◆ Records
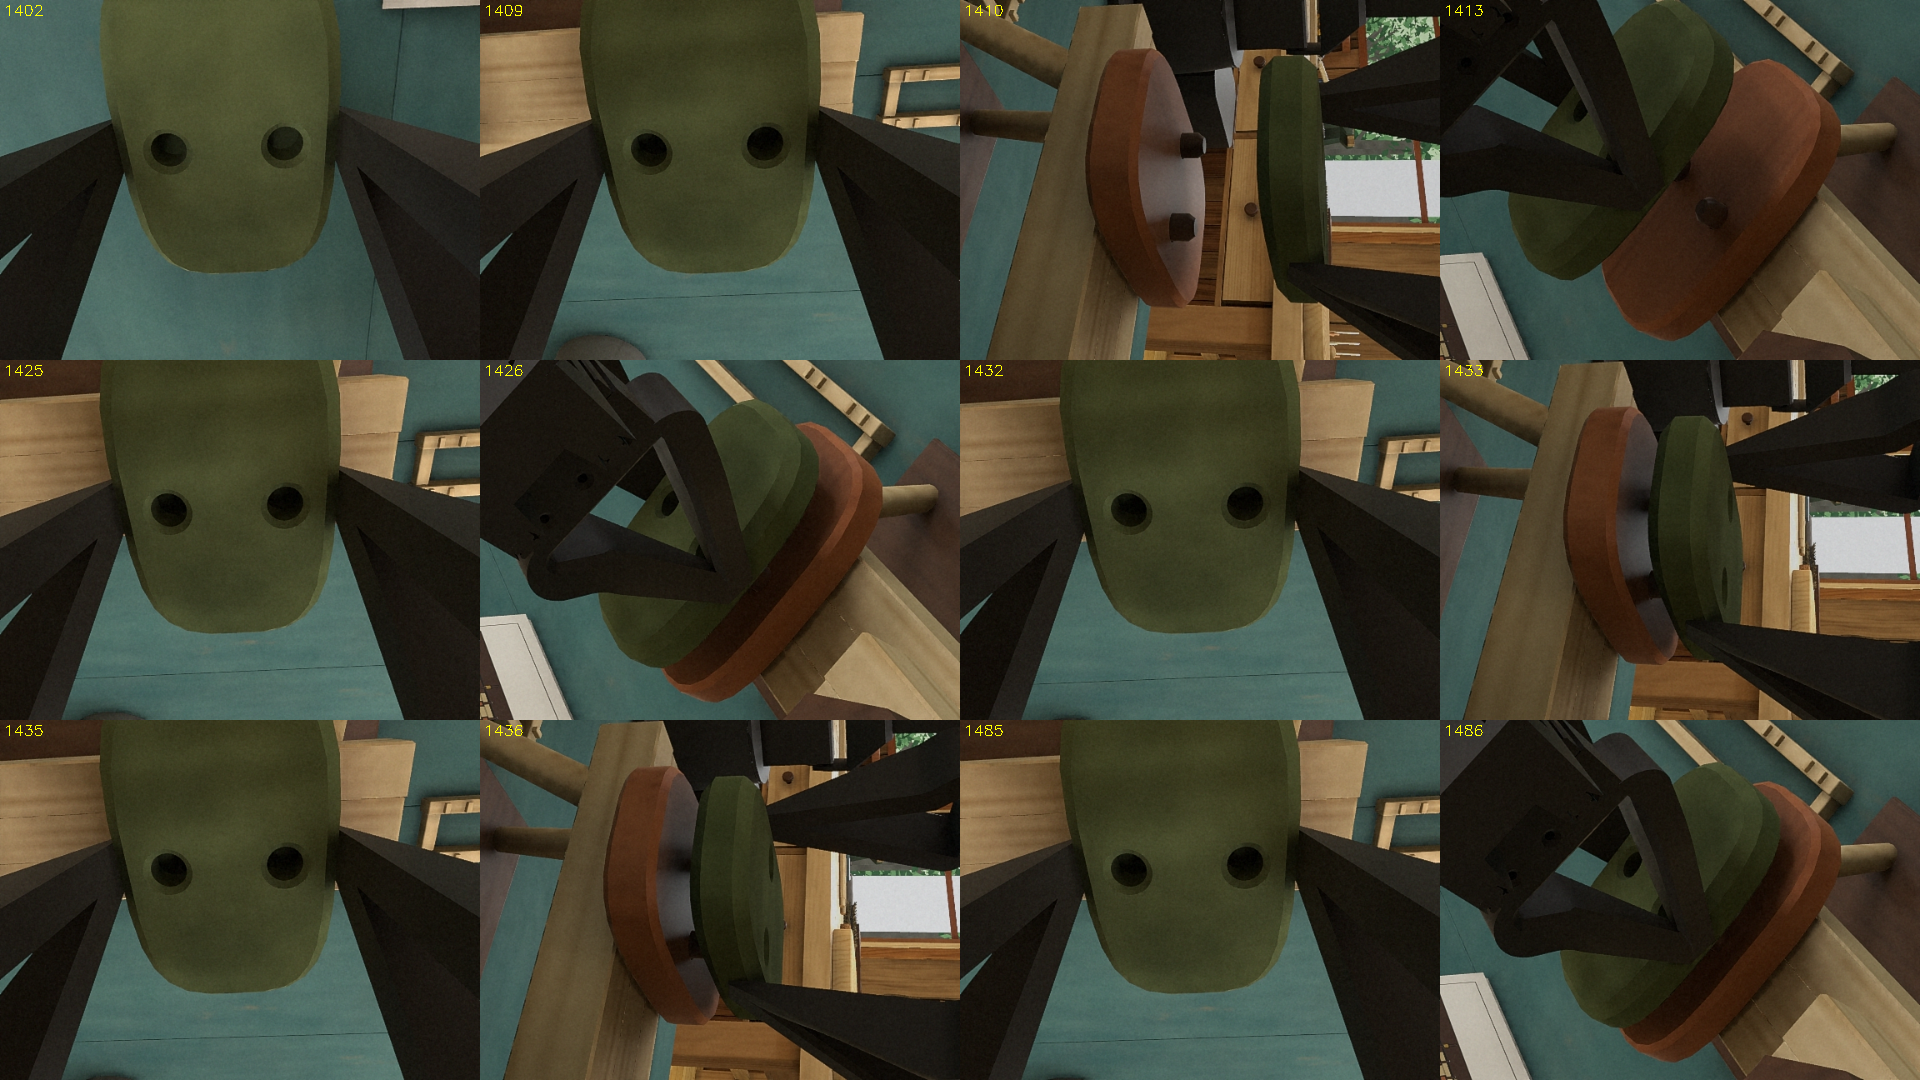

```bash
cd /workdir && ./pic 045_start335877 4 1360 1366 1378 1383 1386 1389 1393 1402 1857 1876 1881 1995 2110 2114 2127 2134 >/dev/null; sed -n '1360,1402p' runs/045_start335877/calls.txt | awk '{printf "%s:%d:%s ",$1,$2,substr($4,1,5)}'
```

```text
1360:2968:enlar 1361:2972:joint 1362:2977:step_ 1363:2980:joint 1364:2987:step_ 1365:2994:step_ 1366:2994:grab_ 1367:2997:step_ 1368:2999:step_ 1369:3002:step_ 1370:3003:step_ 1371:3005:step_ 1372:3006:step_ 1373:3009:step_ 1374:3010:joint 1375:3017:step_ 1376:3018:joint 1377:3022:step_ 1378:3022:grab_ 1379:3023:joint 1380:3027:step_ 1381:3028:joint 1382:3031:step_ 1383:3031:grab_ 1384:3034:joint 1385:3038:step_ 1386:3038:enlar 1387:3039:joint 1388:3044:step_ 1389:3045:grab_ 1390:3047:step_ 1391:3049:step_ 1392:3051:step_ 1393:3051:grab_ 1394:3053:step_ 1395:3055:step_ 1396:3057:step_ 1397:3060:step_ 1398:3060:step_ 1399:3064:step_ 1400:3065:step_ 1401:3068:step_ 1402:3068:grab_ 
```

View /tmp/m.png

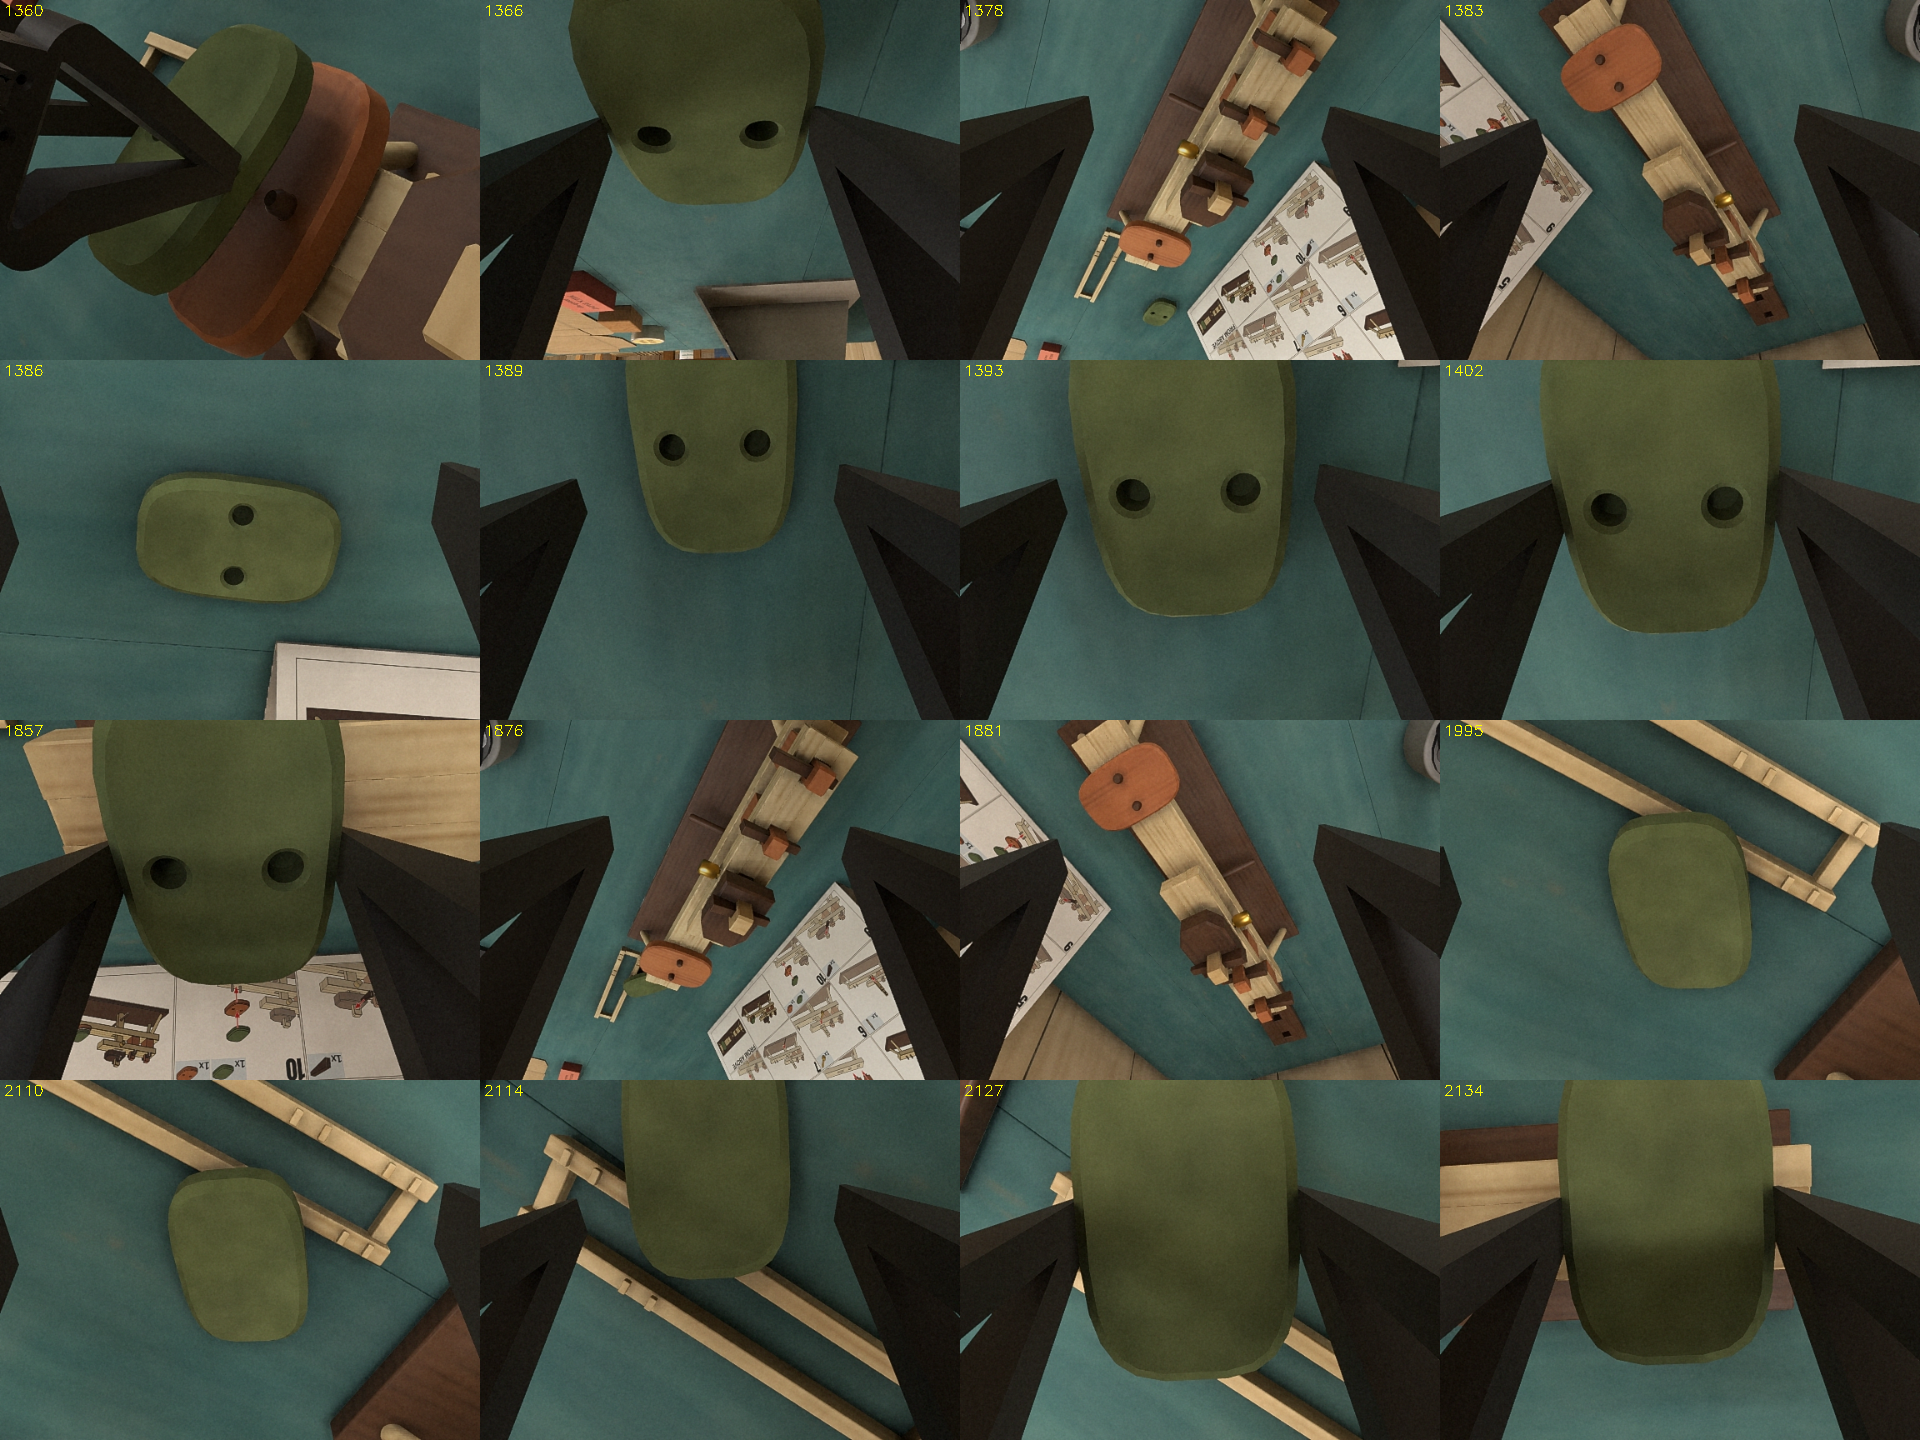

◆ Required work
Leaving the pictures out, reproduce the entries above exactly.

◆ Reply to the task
```bash
cd /workdir && ./pic 045_start335877 4 1360 1366 1378 1383 1386 1389 1393 1402 1857 1876 1881 1995 2110 2114 2127 2134 >/dev/null; sed -n '1360,1402p' runs/045_start335877/calls.txt | awk '{printf "%s:%d:%s ",$1,$2,substr($4,1,5)}'
```

```text
1360:2968:enlar 1361:2972:joint 1362:2977:step_ 1363:2980:joint 1364:2987:step_ 1365:2994:step_ 1366:2994:grab_ 1367:2997:step_ 1368:2999:step_ 1369:3002:step_ 1370:3003:step_ 1371:3005:step_ 1372:3006:step_ 1373:3009:step_ 1374:3010:joint 1375:3017:step_ 1376:3018:joint 1377:3022:step_ 1378:3022:grab_ 1379:3023:joint 1380:3027:step_ 1381:3028:joint 1382:3031:step_ 1383:3031:grab_ 1384:3034:joint 1385:3038:step_ 1386:3038:enlar 1387:3039:joint 1388:3044:step_ 1389:3045:grab_ 1390:3047:step_ 1391:3049:step_ 1392:3051:step_ 1393:3051:grab_ 1394:3053:step_ 1395:3055:step_ 1396:3057:step_ 1397:3060:step_ 1398:3060:step_ 1399:3064:step_ 1400:3065:step_ 1401:3068:step_ 1402:3068:grab_ 
```

View /tmp/m.png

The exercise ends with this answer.